Ethical use of data for medical research
New approaches yield the same benefits as pooling data but do not rely on sharing patients' records or companies' valuable AI models. This can be achieved by carefully separating what each partner sees while still improving prediction results.
It is now possible to design algorithms that reinforce each other in their collective analyses without exchanging data. This is accomplished by calculating and sharing technical features that are meant to preserve patient privacy and the intellectual property of the underlying data and models.
In other words, these algorithms talk to each other without actually sharing sensitive information and share their joint insights with us afterwards.
The solution, then, is clear: by pooling insights instead of data, citizens can have their privacy while companies and researchers advance medicine.
By pooling insights instead of data, citizens can have their privacy while companies and researchers advance medicine.
”The swiftness with which effective measures were mandated and vaccines were developed in response to the COVID-19 pandemic was a result of a global commitment to readily share available data. The need to share data is only amplified by the increasing dependence on AI in medicine, but potentially revolutionary insights often remain unavailable to the international research community.

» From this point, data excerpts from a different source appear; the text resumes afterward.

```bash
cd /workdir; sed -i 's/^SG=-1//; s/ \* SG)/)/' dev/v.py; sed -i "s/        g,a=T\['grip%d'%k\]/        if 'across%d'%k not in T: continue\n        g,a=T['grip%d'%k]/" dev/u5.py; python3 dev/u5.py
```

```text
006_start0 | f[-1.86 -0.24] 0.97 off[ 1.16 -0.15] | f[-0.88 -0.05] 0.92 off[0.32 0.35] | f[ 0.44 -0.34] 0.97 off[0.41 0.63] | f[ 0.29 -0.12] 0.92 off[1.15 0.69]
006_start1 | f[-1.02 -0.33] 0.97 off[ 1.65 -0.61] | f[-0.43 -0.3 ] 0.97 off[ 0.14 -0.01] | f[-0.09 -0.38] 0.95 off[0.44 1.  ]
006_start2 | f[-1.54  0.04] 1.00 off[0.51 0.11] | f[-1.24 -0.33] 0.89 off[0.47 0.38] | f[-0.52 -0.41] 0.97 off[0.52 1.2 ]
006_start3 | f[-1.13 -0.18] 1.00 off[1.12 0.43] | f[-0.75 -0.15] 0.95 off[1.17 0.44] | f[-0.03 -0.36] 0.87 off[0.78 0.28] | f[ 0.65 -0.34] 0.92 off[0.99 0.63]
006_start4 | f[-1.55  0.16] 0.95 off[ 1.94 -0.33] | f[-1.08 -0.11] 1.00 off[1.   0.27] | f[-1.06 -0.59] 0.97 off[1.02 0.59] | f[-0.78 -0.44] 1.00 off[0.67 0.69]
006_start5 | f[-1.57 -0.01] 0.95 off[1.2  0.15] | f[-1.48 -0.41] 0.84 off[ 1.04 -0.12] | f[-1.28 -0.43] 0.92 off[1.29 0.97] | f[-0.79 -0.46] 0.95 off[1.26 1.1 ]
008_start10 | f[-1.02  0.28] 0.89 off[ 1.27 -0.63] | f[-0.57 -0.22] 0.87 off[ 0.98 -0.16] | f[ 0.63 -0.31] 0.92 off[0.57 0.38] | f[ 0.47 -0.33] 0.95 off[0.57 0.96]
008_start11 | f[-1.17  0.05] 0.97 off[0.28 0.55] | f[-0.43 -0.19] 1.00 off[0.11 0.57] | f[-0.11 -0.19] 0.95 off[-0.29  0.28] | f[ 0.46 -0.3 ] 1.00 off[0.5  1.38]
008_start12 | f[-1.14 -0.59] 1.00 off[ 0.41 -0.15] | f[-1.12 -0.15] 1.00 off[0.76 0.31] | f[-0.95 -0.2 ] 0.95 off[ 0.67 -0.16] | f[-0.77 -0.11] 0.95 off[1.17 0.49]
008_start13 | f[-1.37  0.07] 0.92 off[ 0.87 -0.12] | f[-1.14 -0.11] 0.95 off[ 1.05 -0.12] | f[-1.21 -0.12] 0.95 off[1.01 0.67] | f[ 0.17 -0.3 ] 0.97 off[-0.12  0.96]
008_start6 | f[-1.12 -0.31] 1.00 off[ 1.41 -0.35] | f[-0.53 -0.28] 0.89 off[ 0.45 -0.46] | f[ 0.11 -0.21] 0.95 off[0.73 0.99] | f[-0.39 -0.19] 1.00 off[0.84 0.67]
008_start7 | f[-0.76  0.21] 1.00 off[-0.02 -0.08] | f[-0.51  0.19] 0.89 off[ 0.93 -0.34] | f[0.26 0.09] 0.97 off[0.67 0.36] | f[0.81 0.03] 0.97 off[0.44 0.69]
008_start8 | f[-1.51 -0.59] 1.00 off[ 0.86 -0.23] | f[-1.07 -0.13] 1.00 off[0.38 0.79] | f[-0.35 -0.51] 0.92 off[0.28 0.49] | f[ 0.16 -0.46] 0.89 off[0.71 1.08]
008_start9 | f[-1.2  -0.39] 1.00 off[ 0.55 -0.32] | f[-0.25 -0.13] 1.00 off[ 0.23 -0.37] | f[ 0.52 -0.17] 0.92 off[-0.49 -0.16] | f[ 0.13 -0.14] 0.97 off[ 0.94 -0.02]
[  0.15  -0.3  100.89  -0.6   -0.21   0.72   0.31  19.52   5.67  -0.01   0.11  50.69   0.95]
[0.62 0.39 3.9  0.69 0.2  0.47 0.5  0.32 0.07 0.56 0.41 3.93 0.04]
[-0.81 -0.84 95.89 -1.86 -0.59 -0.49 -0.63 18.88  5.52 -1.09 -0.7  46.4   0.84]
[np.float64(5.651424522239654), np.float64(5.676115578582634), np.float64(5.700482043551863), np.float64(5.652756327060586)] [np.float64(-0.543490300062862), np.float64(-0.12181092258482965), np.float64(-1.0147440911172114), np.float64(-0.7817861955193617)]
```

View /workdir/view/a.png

This is because data is stored in the individual silos of GPs, insurers, labs, hospitals, and pharmaceutical companies, often at a volume too low for AI to arrive at useful conclusions.

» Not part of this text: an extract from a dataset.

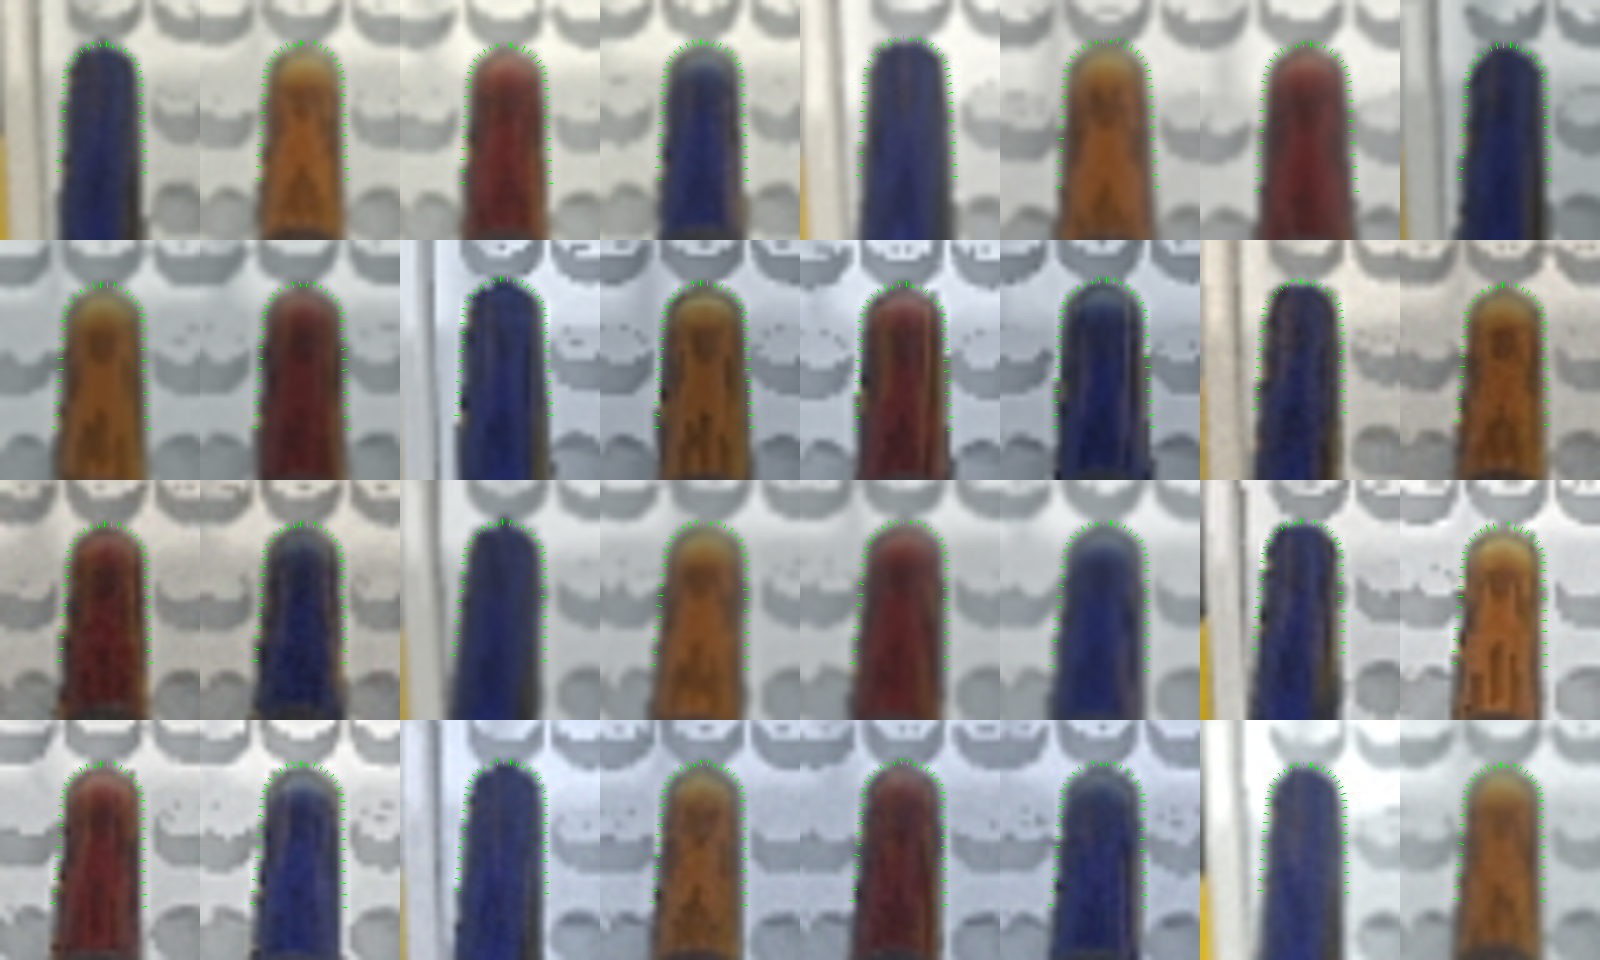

Sharing data is not only controversial; due to privacy laws, it is often impossible. Moreover, storing and managing data is costly, and an extensive dataset or sophisticated AI model can be extremely valuable. So why would any company or researcher share these with competitors?
Legislators can overcome these hurdles by implementing a system that allows parties to generate insights across data silos. Doing so can have a transformative impact on medical research while safeguarding patients' trust and protecting partners' intellectual property.
The world needs an independent data regulator
We believe the time is now to create an independent, neutral and transparent agency that can act as a data mediator. An ethical watchdog that supervises technical standards and connects data silos. When enough parties join, every organization will have access to increasingly powerful analytics regarding the most appropriate diagnosis or treatment.
Connecting data silos will significantly accelerate medical progress. For example, by studying the human genome at an unprecedentedly large scale, scientists can unlock new data to uncover who is at risk of developing cancer or becoming ill from infectious diseases such as COVID-19. Not only does this provide additional information on who to screen and protect preemptively, but it can also lead to new drug targets and therapies.
AI will also be crucial to counter wasteful spending. In the US, for example, cancer-related medical costs are estimated at over $208 billion a year. This should come as no surprise: immunotherapies often exceed $100,000 per patient and multiply once ancillary services are taken into account. Though immunotherapy can be highly effective, it does not work in a considerable number of cases and may cause harmful side effects. With enough data, doctors will be able to identify optimal treatments beforehand, increasing patients’ outcomes and quality of life while preventing unnecessary medical interventions and costs.
But most importantly, feeding AI models data improves their ability to save lives. However, patients are right to worry that their medical records – which contain sensitive information on their physical, mental and reproductive health – can be breached, hacked, or misused once centralized or shared. Legislators should understand that we only reap AI's full healthcare benefits when we connect data without harming privacy or commercial interests. Until then, data-sharing initiatives will be rife with controversy.